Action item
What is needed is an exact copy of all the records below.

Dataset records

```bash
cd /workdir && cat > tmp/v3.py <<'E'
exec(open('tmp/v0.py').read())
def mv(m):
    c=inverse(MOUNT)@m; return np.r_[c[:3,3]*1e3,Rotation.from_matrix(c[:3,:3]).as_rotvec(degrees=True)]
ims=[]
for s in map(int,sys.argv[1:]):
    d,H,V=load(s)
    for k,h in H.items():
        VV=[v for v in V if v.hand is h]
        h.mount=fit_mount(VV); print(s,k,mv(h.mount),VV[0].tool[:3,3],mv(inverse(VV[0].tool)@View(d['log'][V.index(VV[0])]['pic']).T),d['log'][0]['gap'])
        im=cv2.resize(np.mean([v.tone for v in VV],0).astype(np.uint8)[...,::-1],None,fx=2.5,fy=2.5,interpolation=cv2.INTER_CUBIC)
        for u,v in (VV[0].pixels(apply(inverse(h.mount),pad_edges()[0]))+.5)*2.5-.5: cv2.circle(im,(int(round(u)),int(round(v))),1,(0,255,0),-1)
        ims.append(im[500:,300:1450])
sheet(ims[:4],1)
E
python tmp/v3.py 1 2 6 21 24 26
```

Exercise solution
```bash
cd /workdir && cat > tmp/v3.py <<'E'
exec(open('tmp/v0.py').read())
def mv(m):
    c=inverse(MOUNT)@m; return np.r_[c[:3,3]*1e3,Rotation.from_matrix(c[:3,:3]).as_rotvec(degrees=True)]
ims=[]
for s in map(int,sys.argv[1:]):
    d,H,V=load(s)
    for k,h in H.items():
        VV=[v for v in V if v.hand is h]
        h.mount=fit_mount(VV); print(s,k,mv(h.mount),VV[0].tool[:3,3],mv(inverse(VV[0].tool)@View(d['log'][V.index(VV[0])]['pic']).T),d['log'][0]['gap'])
        im=cv2.resize(np.mean([v.tone for v in VV],0).astype(np.uint8)[...,::-1],None,fx=2.5,fy=2.5,interpolation=cv2.INTER_CUBIC)
        for u,v in (VV[0].pixels(apply(inverse(h.mount),pad_edges()[0]))+.5)*2.5-.5: cv2.circle(im,(int(round(u)),int(round(v))),1,(0,255,0),-1)
        ims.append(im[500:,300:1450])
sheet(ims[:4],1)
E
python tmp/v3.py 1 2 6 21 24 26
```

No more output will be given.